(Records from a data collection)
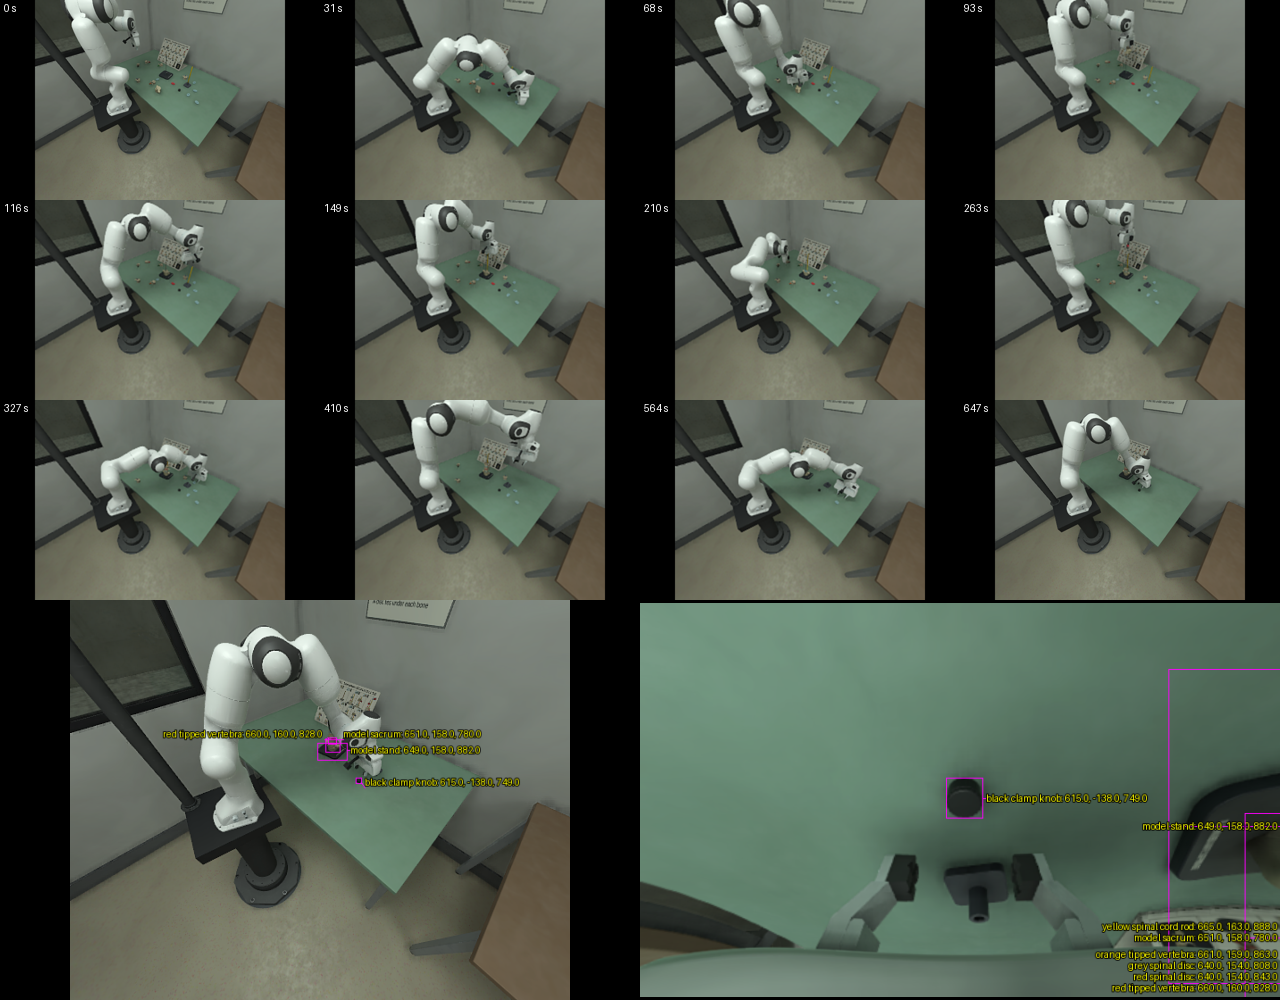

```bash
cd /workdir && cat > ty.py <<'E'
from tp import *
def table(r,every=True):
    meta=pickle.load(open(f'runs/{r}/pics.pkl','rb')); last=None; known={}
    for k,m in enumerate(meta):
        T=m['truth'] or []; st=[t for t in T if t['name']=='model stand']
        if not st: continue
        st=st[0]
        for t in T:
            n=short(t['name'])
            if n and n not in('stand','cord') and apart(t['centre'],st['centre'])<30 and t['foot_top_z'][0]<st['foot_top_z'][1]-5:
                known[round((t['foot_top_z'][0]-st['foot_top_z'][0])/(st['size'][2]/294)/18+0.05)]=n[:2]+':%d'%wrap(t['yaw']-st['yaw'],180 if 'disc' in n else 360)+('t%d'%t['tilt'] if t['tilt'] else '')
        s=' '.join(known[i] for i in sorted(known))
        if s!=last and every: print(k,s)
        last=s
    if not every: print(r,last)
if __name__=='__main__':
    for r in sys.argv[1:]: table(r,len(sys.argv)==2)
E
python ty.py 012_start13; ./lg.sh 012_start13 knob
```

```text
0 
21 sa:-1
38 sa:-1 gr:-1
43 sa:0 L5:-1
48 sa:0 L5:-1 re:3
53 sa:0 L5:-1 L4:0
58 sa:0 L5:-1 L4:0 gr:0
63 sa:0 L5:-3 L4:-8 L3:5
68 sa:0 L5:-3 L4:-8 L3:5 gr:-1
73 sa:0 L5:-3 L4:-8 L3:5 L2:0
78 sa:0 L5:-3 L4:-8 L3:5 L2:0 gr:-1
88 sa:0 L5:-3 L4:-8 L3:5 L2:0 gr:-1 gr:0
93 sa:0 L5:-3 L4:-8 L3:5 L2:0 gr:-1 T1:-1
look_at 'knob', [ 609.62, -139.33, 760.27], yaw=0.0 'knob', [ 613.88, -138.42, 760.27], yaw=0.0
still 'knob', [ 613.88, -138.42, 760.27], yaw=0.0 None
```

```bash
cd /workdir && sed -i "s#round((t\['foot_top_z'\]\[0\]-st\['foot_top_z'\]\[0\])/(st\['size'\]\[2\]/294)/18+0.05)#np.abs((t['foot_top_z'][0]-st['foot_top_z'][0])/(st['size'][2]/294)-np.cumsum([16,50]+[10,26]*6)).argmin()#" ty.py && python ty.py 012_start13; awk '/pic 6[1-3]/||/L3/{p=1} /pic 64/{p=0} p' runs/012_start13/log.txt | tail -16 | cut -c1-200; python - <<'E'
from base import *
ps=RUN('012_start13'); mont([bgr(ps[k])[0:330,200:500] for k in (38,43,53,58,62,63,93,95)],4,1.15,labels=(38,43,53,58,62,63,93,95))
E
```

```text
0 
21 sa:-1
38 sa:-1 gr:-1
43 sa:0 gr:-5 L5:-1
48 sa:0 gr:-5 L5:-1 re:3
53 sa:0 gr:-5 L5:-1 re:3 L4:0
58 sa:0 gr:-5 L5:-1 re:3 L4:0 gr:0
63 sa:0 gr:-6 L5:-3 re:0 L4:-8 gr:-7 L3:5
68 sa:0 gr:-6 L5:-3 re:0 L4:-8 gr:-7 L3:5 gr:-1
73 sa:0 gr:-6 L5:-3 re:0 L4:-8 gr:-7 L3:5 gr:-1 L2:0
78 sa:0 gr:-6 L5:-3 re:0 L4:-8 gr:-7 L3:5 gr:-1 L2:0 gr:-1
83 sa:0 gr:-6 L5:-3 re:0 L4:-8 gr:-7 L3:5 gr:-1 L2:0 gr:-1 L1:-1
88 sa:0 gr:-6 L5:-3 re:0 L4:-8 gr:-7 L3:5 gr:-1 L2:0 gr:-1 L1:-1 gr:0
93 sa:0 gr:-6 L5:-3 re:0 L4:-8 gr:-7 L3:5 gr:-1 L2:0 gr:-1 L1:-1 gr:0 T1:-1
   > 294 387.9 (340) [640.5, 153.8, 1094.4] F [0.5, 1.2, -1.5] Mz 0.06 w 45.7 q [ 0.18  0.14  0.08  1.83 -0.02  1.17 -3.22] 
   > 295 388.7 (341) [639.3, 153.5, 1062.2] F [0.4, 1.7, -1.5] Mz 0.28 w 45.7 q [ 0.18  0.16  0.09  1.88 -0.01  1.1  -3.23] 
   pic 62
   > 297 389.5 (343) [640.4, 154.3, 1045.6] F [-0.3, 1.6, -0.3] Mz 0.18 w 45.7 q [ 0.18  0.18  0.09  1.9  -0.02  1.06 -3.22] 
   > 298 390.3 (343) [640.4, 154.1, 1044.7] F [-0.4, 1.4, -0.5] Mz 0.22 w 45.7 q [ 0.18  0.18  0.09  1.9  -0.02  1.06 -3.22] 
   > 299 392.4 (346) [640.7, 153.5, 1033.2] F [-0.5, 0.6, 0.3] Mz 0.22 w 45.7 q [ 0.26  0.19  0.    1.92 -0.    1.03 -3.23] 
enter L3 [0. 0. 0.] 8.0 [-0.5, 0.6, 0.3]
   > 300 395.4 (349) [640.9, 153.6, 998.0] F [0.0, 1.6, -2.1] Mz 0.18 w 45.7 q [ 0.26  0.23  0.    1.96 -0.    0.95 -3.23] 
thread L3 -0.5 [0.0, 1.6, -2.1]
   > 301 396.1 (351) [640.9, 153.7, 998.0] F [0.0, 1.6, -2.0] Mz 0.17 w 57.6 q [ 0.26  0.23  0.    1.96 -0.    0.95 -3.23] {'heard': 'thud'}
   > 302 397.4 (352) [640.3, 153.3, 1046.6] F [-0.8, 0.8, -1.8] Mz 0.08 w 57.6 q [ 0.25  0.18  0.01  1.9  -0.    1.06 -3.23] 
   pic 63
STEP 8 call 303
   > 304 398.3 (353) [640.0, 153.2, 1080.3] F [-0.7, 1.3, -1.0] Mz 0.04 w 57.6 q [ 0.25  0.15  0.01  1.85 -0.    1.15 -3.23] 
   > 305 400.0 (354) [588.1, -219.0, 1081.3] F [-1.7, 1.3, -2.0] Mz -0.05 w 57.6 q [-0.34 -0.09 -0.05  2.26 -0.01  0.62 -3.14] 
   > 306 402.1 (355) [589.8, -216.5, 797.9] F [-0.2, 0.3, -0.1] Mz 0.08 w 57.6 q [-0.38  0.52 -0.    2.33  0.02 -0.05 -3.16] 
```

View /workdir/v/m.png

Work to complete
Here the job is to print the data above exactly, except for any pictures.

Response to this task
```bash
cd /workdir && cat > ty.py <<'E'
from tp import *
def table(r,every=True):
    meta=pickle.load(open(f'runs/{r}/pics.pkl','rb')); last=None; known={}
    for k,m in enumerate(meta):
        T=m['truth'] or []; st=[t for t in T if t['name']=='model stand']
        if not st: continue
        st=st[0]
        for t in T:
            n=short(t['name'])
            if n and n not in('stand','cord') and apart(t['centre'],st['centre'])<30 and t['foot_top_z'][0]<st['foot_top_z'][1]-5:
                known[round((t['foot_top_z'][0]-st['foot_top_z'][0])/(st['size'][2]/294)/18+0.05)]=n[:2]+':%d'%wrap(t['yaw']-st['yaw'],180 if 'disc' in n else 360)+('t%d'%t['tilt'] if t['tilt'] else '')
        s=' '.join(known[i] for i in sorted(known))
        if s!=last and every: print(k,s)
        last=s
    if not every: print(r,last)
if __name__=='__main__':
    for r in sys.argv[1:]: table(r,len(sys.argv)==2)
E
python ty.py 012_start13; ./lg.sh 012_start13 knob
```

```text
0 
21 sa:-1
38 sa:-1 gr:-1
43 sa:0 L5:-1
48 sa:0 L5:-1 re:3
53 sa:0 L5:-1 L4:0
58 sa:0 L5:-1 L4:0 gr:0
63 sa:0 L5:-3 L4:-8 L3:5
68 sa:0 L5:-3 L4:-8 L3:5 gr:-1
73 sa:0 L5:-3 L4:-8 L3:5 L2:0
78 sa:0 L5:-3 L4:-8 L3:5 L2:0 gr:-1
88 sa:0 L5:-3 L4:-8 L3:5 L2:0 gr:-1 gr:0
93 sa:0 L5:-3 L4:-8 L3:5 L2:0 gr:-1 T1:-1
look_at 'knob', [ 609.62, -139.33, 760.27], yaw=0.0 'knob', [ 613.88, -138.42, 760.27], yaw=0.0
still 'knob', [ 613.88, -138.42, 760.27], yaw=0.0 None
```

```bash
cd /workdir && sed -i "s#round((t\['foot_top_z'\]\[0\]-st\['foot_top_z'\]\[0\])/(st\['size'\]\[2\]/294)/18+0.05)#np.abs((t['foot_top_z'][0]-st['foot_top_z'][0])/(st['size'][2]/294)-np.cumsum([16,50]+[10,26]*6)).argmin()#" ty.py && python ty.py 012_start13; awk '/pic 6[1-3]/||/L3/{p=1} /pic 64/{p=0} p' runs/012_start13/log.txt | tail -16 | cut -c1-200; python - <<'E'
from base import *
ps=RUN('012_start13'); mont([bgr(ps[k])[0:330,200:500] for k in (38,43,53,58,62,63,93,95)],4,1.15,labels=(38,43,53,58,62,63,93,95))
E
```

```text
0 
21 sa:-1
38 sa:-1 gr:-1
43 sa:0 gr:-5 L5:-1
48 sa:0 gr:-5 L5:-1 re:3
53 sa:0 gr:-5 L5:-1 re:3 L4:0
58 sa:0 gr:-5 L5:-1 re:3 L4:0 gr:0
63 sa:0 gr:-6 L5:-3 re:0 L4:-8 gr:-7 L3:5
68 sa:0 gr:-6 L5:-3 re:0 L4:-8 gr:-7 L3:5 gr:-1
73 sa:0 gr:-6 L5:-3 re:0 L4:-8 gr:-7 L3:5 gr:-1 L2:0
78 sa:0 gr:-6 L5:-3 re:0 L4:-8 gr:-7 L3:5 gr:-1 L2:0 gr:-1
83 sa:0 gr:-6 L5:-3 re:0 L4:-8 gr:-7 L3:5 gr:-1 L2:0 gr:-1 L1:-1
88 sa:0 gr:-6 L5:-3 re:0 L4:-8 gr:-7 L3:5 gr:-1 L2:0 gr:-1 L1:-1 gr:0
93 sa:0 gr:-6 L5:-3 re:0 L4:-8 gr:-7 L3:5 gr:-1 L2:0 gr:-1 L1:-1 gr:0 T1:-1
   > 294 387.9 (340) [640.5, 153.8, 1094.4] F [0.5, 1.2, -1.5] Mz 0.06 w 45.7 q [ 0.18  0.14  0.08  1.83 -0.02  1.17 -3.22] 
   > 295 388.7 (341) [639.3, 153.5, 1062.2] F [0.4, 1.7, -1.5] Mz 0.28 w 45.7 q [ 0.18  0.16  0.09  1.88 -0.01  1.1  -3.23] 
   pic 62
   > 297 389.5 (343) [640.4, 154.3, 1045.6] F [-0.3, 1.6, -0.3] Mz 0.18 w 45.7 q [ 0.18  0.18  0.09  1.9  -0.02  1.06 -3.22] 
   > 298 390.3 (343) [640.4, 154.1, 1044.7] F [-0.4, 1.4, -0.5] Mz 0.22 w 45.7 q [ 0.18  0.18  0.09  1.9  -0.02  1.06 -3.22] 
   > 299 392.4 (346) [640.7, 153.5, 1033.2] F [-0.5, 0.6, 0.3] Mz 0.22 w 45.7 q [ 0.26  0.19  0.    1.92 -0.    1.03 -3.23] 
enter L3 [0. 0. 0.] 8.0 [-0.5, 0.6, 0.3]
   > 300 395.4 (349) [640.9, 153.6, 998.0] F [0.0, 1.6, -2.1] Mz 0.18 w 45.7 q [ 0.26  0.23  0.    1.96 -0.    0.95 -3.23] 
thread L3 -0.5 [0.0, 1.6, -2.1]
   > 301 396.1 (351) [640.9, 153.7, 998.0] F [0.0, 1.6, -2.0] Mz 0.17 w 57.6 q [ 0.26  0.23  0.    1.96 -0.    0.95 -3.23] {'heard': 'thud'}
   > 302 397.4 (352) [640.3, 153.3, 1046.6] F [-0.8, 0.8, -1.8] Mz 0.08 w 57.6 q [ 0.25  0.18  0.01  1.9  -0.    1.06 -3.23] 
   pic 63
STEP 8 call 303
   > 304 398.3 (353) [640.0, 153.2, 1080.3] F [-0.7, 1.3, -1.0] Mz 0.04 w 57.6 q [ 0.25  0.15  0.01  1.85 -0.    1.15 -3.23] 
   > 305 400.0 (354) [588.1, -219.0, 1081.3] F [-1.7, 1.3, -2.0] Mz -0.05 w 57.6 q [-0.34 -0.09 -0.05  2.26 -0.01  0.62 -3.14] 
   > 306 402.1 (355) [589.8, -216.5, 797.9] F [-0.2, 0.3, -0.1] Mz 0.08 w 57.6 q [-0.38  0.52 -0.    2.33  0.02 -0.05 -3.16] 
```

View /workdir/v/m.png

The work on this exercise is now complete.